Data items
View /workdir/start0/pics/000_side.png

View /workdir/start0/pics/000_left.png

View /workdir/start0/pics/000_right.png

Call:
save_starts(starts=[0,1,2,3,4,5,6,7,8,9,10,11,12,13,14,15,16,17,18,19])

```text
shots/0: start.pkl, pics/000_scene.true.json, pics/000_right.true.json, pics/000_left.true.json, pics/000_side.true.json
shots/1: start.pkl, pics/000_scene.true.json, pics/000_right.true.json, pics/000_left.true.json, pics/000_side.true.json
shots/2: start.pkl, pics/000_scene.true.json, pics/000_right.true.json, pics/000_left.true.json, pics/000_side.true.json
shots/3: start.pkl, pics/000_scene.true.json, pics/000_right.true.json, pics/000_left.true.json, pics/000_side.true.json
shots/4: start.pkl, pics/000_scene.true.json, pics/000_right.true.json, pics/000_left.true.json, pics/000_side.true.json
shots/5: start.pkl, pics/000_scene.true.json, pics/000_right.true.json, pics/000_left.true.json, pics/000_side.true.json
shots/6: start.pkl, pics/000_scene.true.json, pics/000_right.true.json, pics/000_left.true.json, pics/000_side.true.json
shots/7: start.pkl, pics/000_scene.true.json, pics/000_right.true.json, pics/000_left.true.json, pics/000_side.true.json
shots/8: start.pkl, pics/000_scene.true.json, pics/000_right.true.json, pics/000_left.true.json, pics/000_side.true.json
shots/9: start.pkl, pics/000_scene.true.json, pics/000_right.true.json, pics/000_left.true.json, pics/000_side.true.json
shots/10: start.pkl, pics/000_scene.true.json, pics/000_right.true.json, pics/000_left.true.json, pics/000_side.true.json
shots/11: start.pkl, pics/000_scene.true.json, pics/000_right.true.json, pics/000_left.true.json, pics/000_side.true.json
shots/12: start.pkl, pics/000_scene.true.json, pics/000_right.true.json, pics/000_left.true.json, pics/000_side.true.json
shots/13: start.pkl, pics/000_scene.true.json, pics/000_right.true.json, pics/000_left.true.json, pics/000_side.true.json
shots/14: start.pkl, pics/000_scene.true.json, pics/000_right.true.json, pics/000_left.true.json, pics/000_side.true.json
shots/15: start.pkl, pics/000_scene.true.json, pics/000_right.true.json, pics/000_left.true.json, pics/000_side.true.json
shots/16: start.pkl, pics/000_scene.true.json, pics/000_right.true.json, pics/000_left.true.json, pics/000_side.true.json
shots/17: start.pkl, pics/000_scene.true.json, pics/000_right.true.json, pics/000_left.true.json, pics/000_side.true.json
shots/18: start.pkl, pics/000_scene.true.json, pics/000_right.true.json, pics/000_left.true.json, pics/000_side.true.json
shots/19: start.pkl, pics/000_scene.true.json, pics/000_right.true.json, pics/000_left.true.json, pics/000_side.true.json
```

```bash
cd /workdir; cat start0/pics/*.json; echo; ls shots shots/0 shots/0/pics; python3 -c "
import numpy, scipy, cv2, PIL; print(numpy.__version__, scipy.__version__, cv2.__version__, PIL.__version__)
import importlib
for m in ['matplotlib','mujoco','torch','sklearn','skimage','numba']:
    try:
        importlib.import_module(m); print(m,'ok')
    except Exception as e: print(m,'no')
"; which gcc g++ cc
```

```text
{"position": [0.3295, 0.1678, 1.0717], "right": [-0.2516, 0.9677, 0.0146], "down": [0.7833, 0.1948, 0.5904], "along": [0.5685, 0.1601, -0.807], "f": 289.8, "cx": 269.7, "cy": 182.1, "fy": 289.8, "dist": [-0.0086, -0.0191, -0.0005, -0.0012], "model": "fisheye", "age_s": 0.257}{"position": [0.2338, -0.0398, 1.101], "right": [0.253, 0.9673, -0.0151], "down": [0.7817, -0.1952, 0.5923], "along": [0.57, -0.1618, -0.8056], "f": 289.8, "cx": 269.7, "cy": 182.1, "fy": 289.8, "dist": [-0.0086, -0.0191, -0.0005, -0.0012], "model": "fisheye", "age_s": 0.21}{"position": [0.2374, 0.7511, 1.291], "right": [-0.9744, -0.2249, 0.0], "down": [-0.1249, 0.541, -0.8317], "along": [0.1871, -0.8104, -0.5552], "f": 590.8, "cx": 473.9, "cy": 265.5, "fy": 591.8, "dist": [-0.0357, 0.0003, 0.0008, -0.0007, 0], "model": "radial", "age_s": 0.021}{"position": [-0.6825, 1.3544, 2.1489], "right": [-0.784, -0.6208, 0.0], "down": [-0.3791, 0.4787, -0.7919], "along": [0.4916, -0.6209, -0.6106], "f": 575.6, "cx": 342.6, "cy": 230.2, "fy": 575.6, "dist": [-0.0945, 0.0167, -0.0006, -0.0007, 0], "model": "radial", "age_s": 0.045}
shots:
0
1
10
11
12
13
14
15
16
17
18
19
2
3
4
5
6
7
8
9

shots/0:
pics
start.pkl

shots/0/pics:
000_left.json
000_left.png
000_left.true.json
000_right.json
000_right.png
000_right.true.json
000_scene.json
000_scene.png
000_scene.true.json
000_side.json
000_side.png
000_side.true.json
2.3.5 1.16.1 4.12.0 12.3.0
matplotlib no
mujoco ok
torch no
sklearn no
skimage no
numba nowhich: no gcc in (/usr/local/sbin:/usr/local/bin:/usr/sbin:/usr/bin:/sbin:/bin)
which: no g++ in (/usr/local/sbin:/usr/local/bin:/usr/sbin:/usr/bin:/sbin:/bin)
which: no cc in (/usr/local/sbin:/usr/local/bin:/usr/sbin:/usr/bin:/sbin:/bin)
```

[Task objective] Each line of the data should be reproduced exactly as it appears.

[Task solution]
View /workdir/start0/pics/000_side.png

View /workdir/start0/pics/000_left.png

View /workdir/start0/pics/000_right.png

Call:
save_starts(starts=[0,1,2,3,4,5,6,7,8,9,10,11,12,13,14,15,16,17,18,19])

```text
shots/0: start.pkl, pics/000_scene.true.json, pics/000_right.true.json, pics/000_left.true.json, pics/000_side.true.json
shots/1: start.pkl, pics/000_scene.true.json, pics/000_right.true.json, pics/000_left.true.json, pics/000_side.true.json
shots/2: start.pkl, pics/000_scene.true.json, pics/000_right.true.json, pics/000_left.true.json, pics/000_side.true.json
shots/3: start.pkl, pics/000_scene.true.json, pics/000_right.true.json, pics/000_left.true.json, pics/000_side.true.json
shots/4: start.pkl, pics/000_scene.true.json, pics/000_right.true.json, pics/000_left.true.json, pics/000_side.true.json
shots/5: start.pkl, pics/000_scene.true.json, pics/000_right.true.json, pics/000_left.true.json, pics/000_side.true.json
shots/6: start.pkl, pics/000_scene.true.json, pics/000_right.true.json, pics/000_left.true.json, pics/000_side.true.json
shots/7: start.pkl, pics/000_scene.true.json, pics/000_right.true.json, pics/000_left.true.json, pics/000_side.true.json
shots/8: start.pkl, pics/000_scene.true.json, pics/000_right.true.json, pics/000_left.true.json, pics/000_side.true.json
shots/9: start.pkl, pics/000_scene.true.json, pics/000_right.true.json, pics/000_left.true.json, pics/000_side.true.json
shots/10: start.pkl, pics/000_scene.true.json, pics/000_right.true.json, pics/000_left.true.json, pics/000_side.true.json
shots/11: start.pkl, pics/000_scene.true.json, pics/000_right.true.json, pics/000_left.true.json, pics/000_side.true.json
shots/12: start.pkl, pics/000_scene.true.json, pics/000_right.true.json, pics/000_left.true.json, pics/000_side.true.json
shots/13: start.pkl, pics/000_scene.true.json, pics/000_right.true.json, pics/000_left.true.json, pics/000_side.true.json
shots/14: start.pkl, pics/000_scene.true.json, pics/000_right.true.json, pics/000_left.true.json, pics/000_side.true.json
shots/15: start.pkl, pics/000_scene.true.json, pics/000_right.true.json, pics/000_left.true.json, pics/000_side.true.json
shots/16: start.pkl, pics/000_scene.true.json, pics/000_right.true.json, pics/000_left.true.json, pics/000_side.true.json
shots/17: start.pkl, pics/000_scene.true.json, pics/000_right.true.json, pics/000_left.true.json, pics/000_side.true.json
shots/18: start.pkl, pics/000_scene.true.json, pics/000_right.true.json, pics/000_left.true.json, pics/000_side.true.json
shots/19: start.pkl, pics/000_scene.true.json, pics/000_right.true.json, pics/000_left.true.json, pics/000_side.true.json
```

```bash
cd /workdir; cat start0/pics/*.json; echo; ls shots shots/0 shots/0/pics; python3 -c "
import numpy, scipy, cv2, PIL; print(numpy.__version__, scipy.__version__, cv2.__version__, PIL.__version__)
import importlib
for m in ['matplotlib','mujoco','torch','sklearn','skimage','numba']:
    try:
        importlib.import_module(m); print(m,'ok')
    except Exception as e: print(m,'no')
"; which gcc g++ cc
```

```text
{"position": [0.3295, 0.1678, 1.0717], "right": [-0.2516, 0.9677, 0.0146], "down": [0.7833, 0.1948, 0.5904], "along": [0.5685, 0.1601, -0.807], "f": 289.8, "cx": 269.7, "cy": 182.1, "fy": 289.8, "dist": [-0.0086, -0.0191, -0.0005, -0.0012], "model": "fisheye", "age_s": 0.257}{"position": [0.2338, -0.0398, 1.101], "right": [0.253, 0.9673, -0.0151], "down": [0.7817, -0.1952, 0.5923], "along": [0.57, -0.1618, -0.8056], "f": 289.8, "cx": 269.7, "cy": 182.1, "fy": 289.8, "dist": [-0.0086, -0.0191, -0.0005, -0.0012], "model": "fisheye", "age_s": 0.21}{"position": [0.2374, 0.7511, 1.291], "right": [-0.9744, -0.2249, 0.0], "down": [-0.1249, 0.541, -0.8317], "along": [0.1871, -0.8104, -0.5552], "f": 590.8, "cx": 473.9, "cy": 265.5, "fy": 591.8, "dist": [-0.0357, 0.0003, 0.0008, -0.0007, 0], "model": "radial", "age_s": 0.021}{"position": [-0.6825, 1.3544, 2.1489], "right": [-0.784, -0.6208, 0.0], "down": [-0.3791, 0.4787, -0.7919], "along": [0.4916, -0.6209, -0.6106], "f": 575.6, "cx": 342.6, "cy": 230.2, "fy": 575.6, "dist": [-0.0945, 0.0167, -0.0006, -0.0007, 0], "model": "radial", "age_s": 0.045}
shots:
0
1
10
11
12
13
14
15
16
17
18
19
2
3
4
5
6
7
8
9

shots/0:
pics
start.pkl

shots/0/pics:
000_left.json
000_left.png
000_left.true.json
000_right.json
000_right.png
000_right.true.json
000_scene.json
000_scene.png
000_scene.true.json
000_side.json
000_side.png
000_side.true.json
2.3.5 1.16.1 4.12.0 12.3.0
matplotlib no
mujoco ok
torch no
sklearn no
skimage no
numba nowhich: no gcc in (/usr/local/sbin:/usr/local/bin:/usr/sbin:/usr/bin:/sbin:/bin)
which: no g++ in (/usr/local/sbin:/usr/local/bin:/usr/sbin:/usr/bin:/sbin:/bin)
which: no cc in (/usr/local/sbin:/usr/local/bin:/usr/sbin:/usr/bin:/sbin:/bin)
```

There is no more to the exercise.